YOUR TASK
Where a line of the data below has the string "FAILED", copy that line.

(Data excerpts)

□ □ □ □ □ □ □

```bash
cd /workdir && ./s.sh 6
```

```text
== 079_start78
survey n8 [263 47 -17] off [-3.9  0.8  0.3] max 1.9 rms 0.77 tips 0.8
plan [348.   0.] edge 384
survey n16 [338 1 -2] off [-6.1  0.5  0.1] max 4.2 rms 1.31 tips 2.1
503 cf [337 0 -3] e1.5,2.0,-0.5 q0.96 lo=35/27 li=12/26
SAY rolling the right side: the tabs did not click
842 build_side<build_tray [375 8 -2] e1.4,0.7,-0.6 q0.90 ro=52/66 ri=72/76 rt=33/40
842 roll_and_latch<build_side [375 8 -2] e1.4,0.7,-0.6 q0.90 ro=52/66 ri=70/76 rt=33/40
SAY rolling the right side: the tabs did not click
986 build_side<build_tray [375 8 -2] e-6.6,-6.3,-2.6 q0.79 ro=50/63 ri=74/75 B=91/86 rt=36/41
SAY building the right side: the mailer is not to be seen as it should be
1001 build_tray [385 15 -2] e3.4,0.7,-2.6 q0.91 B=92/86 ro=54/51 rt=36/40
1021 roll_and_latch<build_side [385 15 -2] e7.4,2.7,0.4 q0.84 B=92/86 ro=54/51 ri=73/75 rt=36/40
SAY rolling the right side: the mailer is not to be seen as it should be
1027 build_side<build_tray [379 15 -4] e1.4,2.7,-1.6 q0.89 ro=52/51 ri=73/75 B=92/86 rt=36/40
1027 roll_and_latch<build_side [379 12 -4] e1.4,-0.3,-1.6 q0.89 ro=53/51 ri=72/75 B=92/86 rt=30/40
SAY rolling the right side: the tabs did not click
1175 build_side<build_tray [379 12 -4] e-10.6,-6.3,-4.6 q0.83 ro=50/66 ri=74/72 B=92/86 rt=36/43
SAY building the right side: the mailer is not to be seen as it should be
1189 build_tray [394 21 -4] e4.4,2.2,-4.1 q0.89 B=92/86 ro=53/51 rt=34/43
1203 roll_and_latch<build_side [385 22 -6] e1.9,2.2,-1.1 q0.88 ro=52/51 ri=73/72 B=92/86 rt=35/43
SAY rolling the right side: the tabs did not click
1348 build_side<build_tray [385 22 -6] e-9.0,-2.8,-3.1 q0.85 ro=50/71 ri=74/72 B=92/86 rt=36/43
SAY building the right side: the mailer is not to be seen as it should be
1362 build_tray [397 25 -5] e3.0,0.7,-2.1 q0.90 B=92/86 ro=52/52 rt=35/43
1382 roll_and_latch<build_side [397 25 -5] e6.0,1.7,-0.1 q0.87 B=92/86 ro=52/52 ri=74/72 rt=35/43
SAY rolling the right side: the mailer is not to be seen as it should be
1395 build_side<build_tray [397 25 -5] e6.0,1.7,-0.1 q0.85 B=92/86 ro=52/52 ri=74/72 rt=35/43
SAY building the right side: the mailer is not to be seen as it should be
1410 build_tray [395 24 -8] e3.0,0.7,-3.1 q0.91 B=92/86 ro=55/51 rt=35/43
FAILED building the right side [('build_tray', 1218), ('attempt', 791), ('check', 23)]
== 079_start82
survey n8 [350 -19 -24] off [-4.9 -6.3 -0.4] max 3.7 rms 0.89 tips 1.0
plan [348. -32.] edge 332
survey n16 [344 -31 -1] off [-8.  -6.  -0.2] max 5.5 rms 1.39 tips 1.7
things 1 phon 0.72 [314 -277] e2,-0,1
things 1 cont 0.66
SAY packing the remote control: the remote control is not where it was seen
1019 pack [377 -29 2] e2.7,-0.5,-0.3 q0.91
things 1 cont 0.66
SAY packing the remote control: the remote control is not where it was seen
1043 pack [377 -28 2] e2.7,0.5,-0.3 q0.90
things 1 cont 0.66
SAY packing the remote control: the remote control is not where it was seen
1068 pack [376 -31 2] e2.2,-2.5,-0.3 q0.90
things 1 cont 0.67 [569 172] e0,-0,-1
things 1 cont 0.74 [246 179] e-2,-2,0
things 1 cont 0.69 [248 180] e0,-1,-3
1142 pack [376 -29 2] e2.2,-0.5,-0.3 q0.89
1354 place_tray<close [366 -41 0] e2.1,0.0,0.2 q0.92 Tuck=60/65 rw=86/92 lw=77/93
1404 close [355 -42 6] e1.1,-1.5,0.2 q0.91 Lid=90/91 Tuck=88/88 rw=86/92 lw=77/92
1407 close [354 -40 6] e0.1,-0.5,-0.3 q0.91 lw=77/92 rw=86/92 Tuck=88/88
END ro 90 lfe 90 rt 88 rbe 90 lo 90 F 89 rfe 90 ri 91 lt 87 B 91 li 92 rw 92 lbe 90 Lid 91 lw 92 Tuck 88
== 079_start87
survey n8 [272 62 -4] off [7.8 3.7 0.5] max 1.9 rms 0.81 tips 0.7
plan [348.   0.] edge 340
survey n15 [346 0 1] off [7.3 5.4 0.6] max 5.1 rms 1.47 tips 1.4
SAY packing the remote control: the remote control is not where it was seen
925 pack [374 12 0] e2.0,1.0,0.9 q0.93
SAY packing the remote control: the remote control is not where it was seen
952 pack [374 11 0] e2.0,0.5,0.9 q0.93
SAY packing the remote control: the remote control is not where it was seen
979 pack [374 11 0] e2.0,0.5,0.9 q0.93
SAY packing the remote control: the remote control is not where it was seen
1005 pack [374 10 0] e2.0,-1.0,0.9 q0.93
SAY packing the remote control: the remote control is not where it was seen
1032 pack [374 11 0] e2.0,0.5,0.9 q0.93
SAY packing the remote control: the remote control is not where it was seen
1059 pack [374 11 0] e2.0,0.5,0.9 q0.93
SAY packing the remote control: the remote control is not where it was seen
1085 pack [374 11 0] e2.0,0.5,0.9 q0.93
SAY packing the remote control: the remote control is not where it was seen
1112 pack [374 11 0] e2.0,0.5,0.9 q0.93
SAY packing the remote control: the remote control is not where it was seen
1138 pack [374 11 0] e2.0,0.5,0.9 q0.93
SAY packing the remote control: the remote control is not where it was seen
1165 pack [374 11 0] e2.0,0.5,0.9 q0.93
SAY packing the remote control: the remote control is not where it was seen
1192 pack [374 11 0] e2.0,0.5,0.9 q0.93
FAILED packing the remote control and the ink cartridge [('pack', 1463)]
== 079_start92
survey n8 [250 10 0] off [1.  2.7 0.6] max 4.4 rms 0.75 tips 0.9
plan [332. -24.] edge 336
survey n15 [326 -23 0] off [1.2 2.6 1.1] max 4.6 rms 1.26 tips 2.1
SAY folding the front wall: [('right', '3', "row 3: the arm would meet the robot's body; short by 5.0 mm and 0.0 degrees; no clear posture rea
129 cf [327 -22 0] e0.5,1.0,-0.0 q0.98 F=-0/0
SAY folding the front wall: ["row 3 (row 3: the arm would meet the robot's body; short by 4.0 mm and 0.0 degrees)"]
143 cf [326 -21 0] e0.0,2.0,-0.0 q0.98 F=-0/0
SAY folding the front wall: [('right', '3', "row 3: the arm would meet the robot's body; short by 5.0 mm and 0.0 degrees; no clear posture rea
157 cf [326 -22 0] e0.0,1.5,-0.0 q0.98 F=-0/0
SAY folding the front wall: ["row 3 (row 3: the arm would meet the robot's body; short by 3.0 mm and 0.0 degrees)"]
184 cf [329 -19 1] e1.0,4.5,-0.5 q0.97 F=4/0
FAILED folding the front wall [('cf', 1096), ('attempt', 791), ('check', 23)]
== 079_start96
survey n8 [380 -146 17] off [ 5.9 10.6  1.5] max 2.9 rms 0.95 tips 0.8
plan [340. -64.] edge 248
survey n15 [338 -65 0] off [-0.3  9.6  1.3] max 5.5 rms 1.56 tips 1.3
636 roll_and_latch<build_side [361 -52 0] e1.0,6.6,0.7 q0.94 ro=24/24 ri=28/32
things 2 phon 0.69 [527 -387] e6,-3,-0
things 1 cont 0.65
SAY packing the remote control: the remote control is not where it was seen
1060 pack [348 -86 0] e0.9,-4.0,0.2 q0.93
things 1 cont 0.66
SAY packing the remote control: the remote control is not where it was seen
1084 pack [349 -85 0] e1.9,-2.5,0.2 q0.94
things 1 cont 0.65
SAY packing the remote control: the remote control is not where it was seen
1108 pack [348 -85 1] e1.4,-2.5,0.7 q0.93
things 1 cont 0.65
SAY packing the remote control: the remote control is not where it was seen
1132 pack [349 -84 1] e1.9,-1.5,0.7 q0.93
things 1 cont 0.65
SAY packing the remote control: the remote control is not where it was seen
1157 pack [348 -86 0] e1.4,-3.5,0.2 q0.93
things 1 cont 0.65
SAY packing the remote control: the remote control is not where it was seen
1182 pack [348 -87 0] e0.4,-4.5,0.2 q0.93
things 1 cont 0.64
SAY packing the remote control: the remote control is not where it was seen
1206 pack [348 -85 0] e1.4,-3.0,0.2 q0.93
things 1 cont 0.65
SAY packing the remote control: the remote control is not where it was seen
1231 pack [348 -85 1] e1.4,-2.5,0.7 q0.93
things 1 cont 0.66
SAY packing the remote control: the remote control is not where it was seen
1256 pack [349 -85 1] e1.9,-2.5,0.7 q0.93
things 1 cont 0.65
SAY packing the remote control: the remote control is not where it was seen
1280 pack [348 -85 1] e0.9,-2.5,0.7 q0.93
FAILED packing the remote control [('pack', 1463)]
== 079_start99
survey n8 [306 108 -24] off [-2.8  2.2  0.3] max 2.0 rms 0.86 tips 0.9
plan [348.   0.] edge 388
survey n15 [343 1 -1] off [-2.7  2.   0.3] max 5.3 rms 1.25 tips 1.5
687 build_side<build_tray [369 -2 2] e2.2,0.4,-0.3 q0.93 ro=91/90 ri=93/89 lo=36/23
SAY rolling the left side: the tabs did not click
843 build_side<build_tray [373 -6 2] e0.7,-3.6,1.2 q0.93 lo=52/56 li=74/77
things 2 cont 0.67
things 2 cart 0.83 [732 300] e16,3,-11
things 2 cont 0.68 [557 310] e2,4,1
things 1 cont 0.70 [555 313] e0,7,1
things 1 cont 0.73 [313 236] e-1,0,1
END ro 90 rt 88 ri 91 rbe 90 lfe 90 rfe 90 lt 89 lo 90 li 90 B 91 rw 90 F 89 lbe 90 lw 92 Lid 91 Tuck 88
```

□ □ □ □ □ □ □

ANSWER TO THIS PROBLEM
FAILED building the right side [('build_tray', 1218), ('attempt', 791), ('check', 23)]
FAILED packing the remote control and the ink cartridge [('pack', 1463)]
FAILED folding the front wall [('cf', 1096), ('attempt', 791), ('check', 23)]
FAILED packing the remote control [('pack', 1463)]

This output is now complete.